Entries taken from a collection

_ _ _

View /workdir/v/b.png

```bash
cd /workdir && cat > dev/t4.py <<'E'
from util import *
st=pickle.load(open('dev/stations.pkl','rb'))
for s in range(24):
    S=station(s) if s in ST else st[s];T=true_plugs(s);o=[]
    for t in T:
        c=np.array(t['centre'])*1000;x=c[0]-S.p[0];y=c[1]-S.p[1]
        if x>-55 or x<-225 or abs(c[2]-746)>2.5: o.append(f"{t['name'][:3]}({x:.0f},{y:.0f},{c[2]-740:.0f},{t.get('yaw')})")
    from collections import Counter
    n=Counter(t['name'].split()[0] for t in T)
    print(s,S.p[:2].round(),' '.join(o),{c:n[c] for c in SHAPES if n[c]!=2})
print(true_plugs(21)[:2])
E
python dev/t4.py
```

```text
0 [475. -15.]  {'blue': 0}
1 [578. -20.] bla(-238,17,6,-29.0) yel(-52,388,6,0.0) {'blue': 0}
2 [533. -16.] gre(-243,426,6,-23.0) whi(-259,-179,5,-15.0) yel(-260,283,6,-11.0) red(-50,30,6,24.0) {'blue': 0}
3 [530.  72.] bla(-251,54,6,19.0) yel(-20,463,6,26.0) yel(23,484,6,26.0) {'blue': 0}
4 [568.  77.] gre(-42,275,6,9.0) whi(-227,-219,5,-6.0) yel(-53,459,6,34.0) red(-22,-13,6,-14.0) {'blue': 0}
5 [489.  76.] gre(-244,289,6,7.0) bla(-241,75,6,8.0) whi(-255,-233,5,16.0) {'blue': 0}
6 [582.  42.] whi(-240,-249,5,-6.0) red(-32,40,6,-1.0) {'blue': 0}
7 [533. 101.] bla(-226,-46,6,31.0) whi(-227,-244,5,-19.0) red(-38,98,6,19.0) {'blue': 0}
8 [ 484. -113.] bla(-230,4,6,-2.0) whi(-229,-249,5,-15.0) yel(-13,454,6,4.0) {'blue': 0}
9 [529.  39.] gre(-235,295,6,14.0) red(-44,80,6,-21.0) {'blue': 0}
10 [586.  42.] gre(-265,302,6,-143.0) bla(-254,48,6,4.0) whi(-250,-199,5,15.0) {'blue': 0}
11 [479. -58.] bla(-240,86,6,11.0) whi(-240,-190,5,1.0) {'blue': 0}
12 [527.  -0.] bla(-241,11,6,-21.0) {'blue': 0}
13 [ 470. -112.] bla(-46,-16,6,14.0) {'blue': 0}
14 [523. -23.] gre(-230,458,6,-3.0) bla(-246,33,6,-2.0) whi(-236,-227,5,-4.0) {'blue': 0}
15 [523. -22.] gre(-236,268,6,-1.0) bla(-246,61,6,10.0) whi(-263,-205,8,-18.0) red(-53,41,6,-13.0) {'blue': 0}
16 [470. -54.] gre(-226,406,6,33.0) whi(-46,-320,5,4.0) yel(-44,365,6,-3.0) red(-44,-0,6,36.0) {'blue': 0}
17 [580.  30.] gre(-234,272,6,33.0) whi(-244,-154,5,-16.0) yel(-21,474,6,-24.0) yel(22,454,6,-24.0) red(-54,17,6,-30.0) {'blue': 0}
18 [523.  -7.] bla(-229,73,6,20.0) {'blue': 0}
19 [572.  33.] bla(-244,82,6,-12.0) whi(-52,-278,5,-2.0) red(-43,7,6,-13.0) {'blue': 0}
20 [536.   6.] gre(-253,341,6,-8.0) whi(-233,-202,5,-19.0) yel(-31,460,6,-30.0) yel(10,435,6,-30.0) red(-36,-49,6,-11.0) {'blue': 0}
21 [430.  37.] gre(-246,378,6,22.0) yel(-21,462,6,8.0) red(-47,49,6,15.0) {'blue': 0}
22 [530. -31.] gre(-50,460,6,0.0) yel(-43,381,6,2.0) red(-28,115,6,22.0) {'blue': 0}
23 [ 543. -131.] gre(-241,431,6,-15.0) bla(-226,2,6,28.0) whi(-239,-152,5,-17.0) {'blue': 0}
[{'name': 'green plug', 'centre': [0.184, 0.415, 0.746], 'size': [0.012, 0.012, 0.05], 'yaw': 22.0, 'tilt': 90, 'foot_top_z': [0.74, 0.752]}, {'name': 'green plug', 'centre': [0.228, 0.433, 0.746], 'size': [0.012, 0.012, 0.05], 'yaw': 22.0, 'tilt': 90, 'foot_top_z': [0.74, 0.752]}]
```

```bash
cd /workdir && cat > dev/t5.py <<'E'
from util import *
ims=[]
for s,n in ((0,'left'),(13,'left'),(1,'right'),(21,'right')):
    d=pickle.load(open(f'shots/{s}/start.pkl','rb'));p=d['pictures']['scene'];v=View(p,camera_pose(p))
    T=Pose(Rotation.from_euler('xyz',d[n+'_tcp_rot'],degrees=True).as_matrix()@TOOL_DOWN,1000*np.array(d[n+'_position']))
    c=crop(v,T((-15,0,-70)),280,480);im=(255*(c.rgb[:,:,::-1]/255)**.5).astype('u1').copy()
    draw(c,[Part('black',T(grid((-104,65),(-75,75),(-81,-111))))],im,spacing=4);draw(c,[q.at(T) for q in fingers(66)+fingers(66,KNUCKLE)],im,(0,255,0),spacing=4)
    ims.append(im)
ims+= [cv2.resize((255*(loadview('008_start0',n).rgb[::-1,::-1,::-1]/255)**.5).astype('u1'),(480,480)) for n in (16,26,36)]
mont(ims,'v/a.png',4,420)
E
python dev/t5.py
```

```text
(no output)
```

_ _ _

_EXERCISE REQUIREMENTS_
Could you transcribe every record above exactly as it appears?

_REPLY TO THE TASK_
View /workdir/v/b.png

```bash
cd /workdir && cat > dev/t4.py <<'E'
from util import *
st=pickle.load(open('dev/stations.pkl','rb'))
for s in range(24):
    S=station(s) if s in ST else st[s];T=true_plugs(s);o=[]
    for t in T:
        c=np.array(t['centre'])*1000;x=c[0]-S.p[0];y=c[1]-S.p[1]
        if x>-55 or x<-225 or abs(c[2]-746)>2.5: o.append(f"{t['name'][:3]}({x:.0f},{y:.0f},{c[2]-740:.0f},{t.get('yaw')})")
    from collections import Counter
    n=Counter(t['name'].split()[0] for t in T)
    print(s,S.p[:2].round(),' '.join(o),{c:n[c] for c in SHAPES if n[c]!=2})
print(true_plugs(21)[:2])
E
python dev/t4.py
```

```text
0 [475. -15.]  {'blue': 0}
1 [578. -20.] bla(-238,17,6,-29.0) yel(-52,388,6,0.0) {'blue': 0}
2 [533. -16.] gre(-243,426,6,-23.0) whi(-259,-179,5,-15.0) yel(-260,283,6,-11.0) red(-50,30,6,24.0) {'blue': 0}
3 [530.  72.] bla(-251,54,6,19.0) yel(-20,463,6,26.0) yel(23,484,6,26.0) {'blue': 0}
4 [568.  77.] gre(-42,275,6,9.0) whi(-227,-219,5,-6.0) yel(-53,459,6,34.0) red(-22,-13,6,-14.0) {'blue': 0}
5 [489.  76.] gre(-244,289,6,7.0) bla(-241,75,6,8.0) whi(-255,-233,5,16.0) {'blue': 0}
6 [582.  42.] whi(-240,-249,5,-6.0) red(-32,40,6,-1.0) {'blue': 0}
7 [533. 101.] bla(-226,-46,6,31.0) whi(-227,-244,5,-19.0) red(-38,98,6,19.0) {'blue': 0}
8 [ 484. -113.] bla(-230,4,6,-2.0) whi(-229,-249,5,-15.0) yel(-13,454,6,4.0) {'blue': 0}
9 [529.  39.] gre(-235,295,6,14.0) red(-44,80,6,-21.0) {'blue': 0}
10 [586.  42.] gre(-265,302,6,-143.0) bla(-254,48,6,4.0) whi(-250,-199,5,15.0) {'blue': 0}
11 [479. -58.] bla(-240,86,6,11.0) whi(-240,-190,5,1.0) {'blue': 0}
12 [527.  -0.] bla(-241,11,6,-21.0) {'blue': 0}
13 [ 470. -112.] bla(-46,-16,6,14.0) {'blue': 0}
14 [523. -23.] gre(-230,458,6,-3.0) bla(-246,33,6,-2.0) whi(-236,-227,5,-4.0) {'blue': 0}
15 [523. -22.] gre(-236,268,6,-1.0) bla(-246,61,6,10.0) whi(-263,-205,8,-18.0) red(-53,41,6,-13.0) {'blue': 0}
16 [470. -54.] gre(-226,406,6,33.0) whi(-46,-320,5,4.0) yel(-44,365,6,-3.0) red(-44,-0,6,36.0) {'blue': 0}
17 [580.  30.] gre(-234,272,6,33.0) whi(-244,-154,5,-16.0) yel(-21,474,6,-24.0) yel(22,454,6,-24.0) red(-54,17,6,-30.0) {'blue': 0}
18 [523.  -7.] bla(-229,73,6,20.0) {'blue': 0}
19 [572.  33.] bla(-244,82,6,-12.0) whi(-52,-278,5,-2.0) red(-43,7,6,-13.0) {'blue': 0}
20 [536.   6.] gre(-253,341,6,-8.0) whi(-233,-202,5,-19.0) yel(-31,460,6,-30.0) yel(10,435,6,-30.0) red(-36,-49,6,-11.0) {'blue': 0}
21 [430.  37.] gre(-246,378,6,22.0) yel(-21,462,6,8.0) red(-47,49,6,15.0) {'blue': 0}
22 [530. -31.] gre(-50,460,6,0.0) yel(-43,381,6,2.0) red(-28,115,6,22.0) {'blue': 0}
23 [ 543. -131.] gre(-241,431,6,-15.0) bla(-226,2,6,28.0) whi(-239,-152,5,-17.0) {'blue': 0}
[{'name': 'green plug', 'centre': [0.184, 0.415, 0.746], 'size': [0.012, 0.012, 0.05], 'yaw': 22.0, 'tilt': 90, 'foot_top_z': [0.74, 0.752]}, {'name': 'green plug', 'centre': [0.228, 0.433, 0.746], 'size': [0.012, 0.012, 0.05], 'yaw': 22.0, 'tilt': 90, 'foot_top_z': [0.74, 0.752]}]
```

```bash
cd /workdir && cat > dev/t5.py <<'E'
from util import *
ims=[]
for s,n in ((0,'left'),(13,'left'),(1,'right'),(21,'right')):
    d=pickle.load(open(f'shots/{s}/start.pkl','rb'));p=d['pictures']['scene'];v=View(p,camera_pose(p))
    T=Pose(Rotation.from_euler('xyz',d[n+'_tcp_rot'],degrees=True).as_matrix()@TOOL_DOWN,1000*np.array(d[n+'_position']))
    c=crop(v,T((-15,0,-70)),280,480);im=(255*(c.rgb[:,:,::-1]/255)**.5).astype('u1').copy()
    draw(c,[Part('black',T(grid((-104,65),(-75,75),(-81,-111))))],im,spacing=4);draw(c,[q.at(T) for q in fingers(66)+fingers(66,KNUCKLE)],im,(0,255,0),spacing=4)
    ims.append(im)
ims+= [cv2.resize((255*(loadview('008_start0',n).rgb[::-1,::-1,::-1]/255)**.5).astype('u1'),(480,480)) for n in (16,26,36)]
mont(ims,'v/a.png',4,420)
E
python dev/t5.py
```

```text
(no output)
```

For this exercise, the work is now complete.